OBS records 2 audio tracks : the game audio and my microphone, so that I can sync up the microphone recording from Audacity by simply overlaying that track in Sony Vegas Pro when editing the video.

I count down and do a tap to sync up the audio perfectly at the start of the video. However after mere minutes the audio track that was recorded with Audacity will start drifting out of sync, with a recording of 20-30 minutes it can get as much as a full second or more out of sync.. The audacity track will start getting ahead of the OBS recording. It either starts going faster, or the OBS recording goes slower.

Audacity is set up to record at 48khz with 32 bit-float quality. It is suggested to leave it at 32 bit for editing purposes and then export it into a .wav 16 bit file.
OBS records the video on CBR at 30fps and the audio on 48khz with a 160 bit rate (this audio gets muffled anyway, so the quality here is not important). I'm not sure if OBS records in 16 or 32 bit, I can only assume it's 16.
Sony Vegas Pro is set up to use 30 fps and 48khz.

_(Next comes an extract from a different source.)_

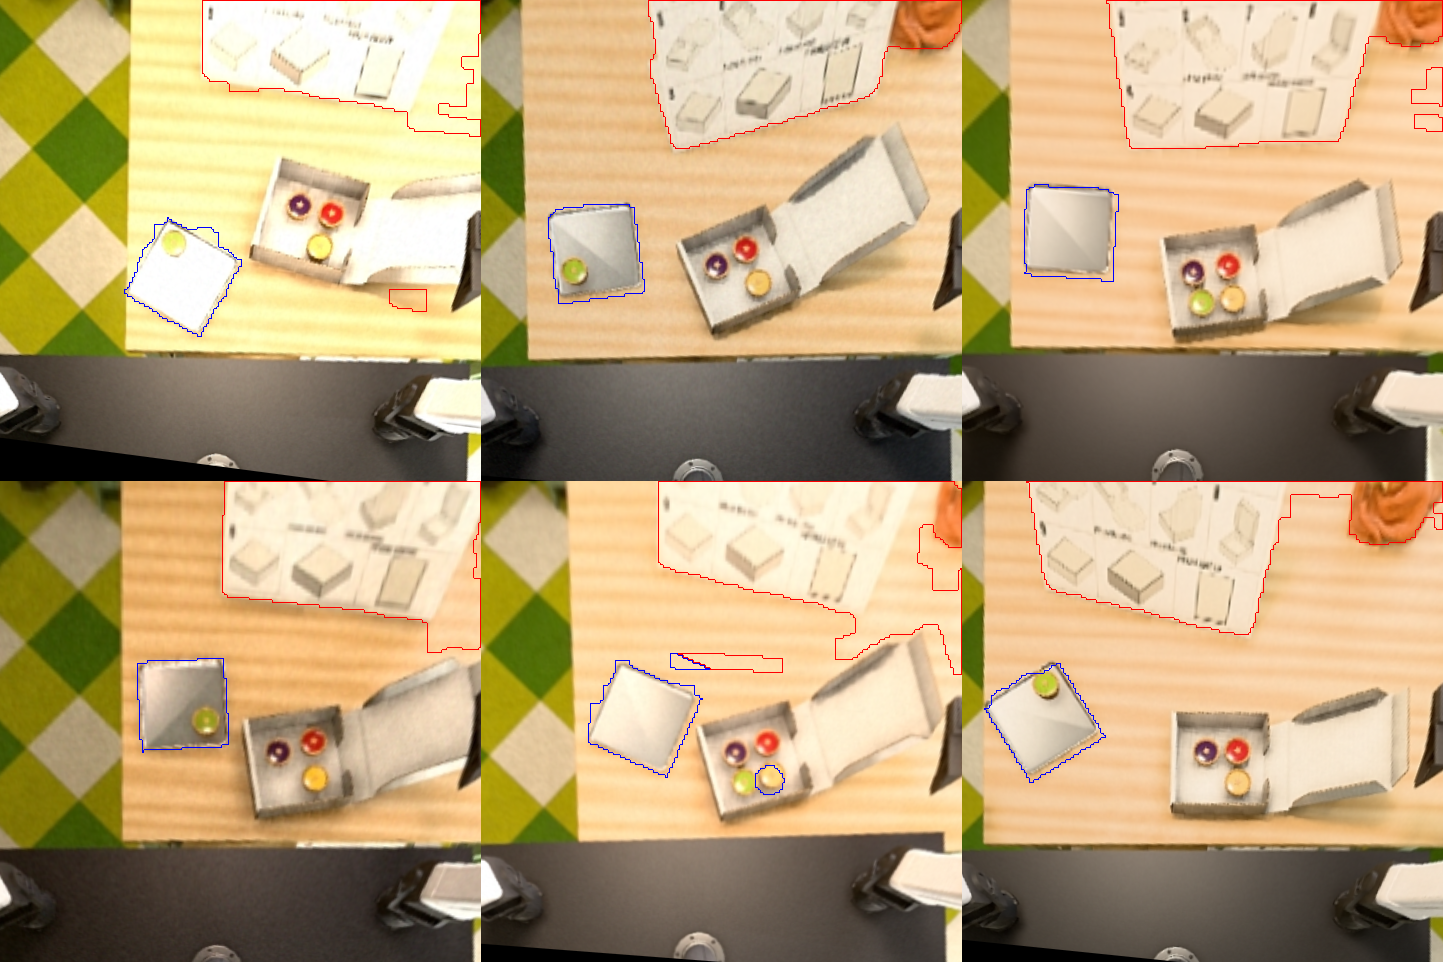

I am not sure what I am doing wrong or what could be a possible cause of the 2 audio tracks drifting from perfect sync to out of sync. As it stands currently I am spending forever splitting my audio track and moving it around manually to keep it synced up with the recorded game audio&video from OBS.

Please help :)
 

Gaz

New Member
Yes, I use Audacity to record microphone audio because of all the editing you can do in Audacity.
Noise reduction, bass/treble boosts, normalizing audio levels, hard limiting, compression, etc.
It's really easy to use and produces great audio quality and OBS simply doesn't have that capability.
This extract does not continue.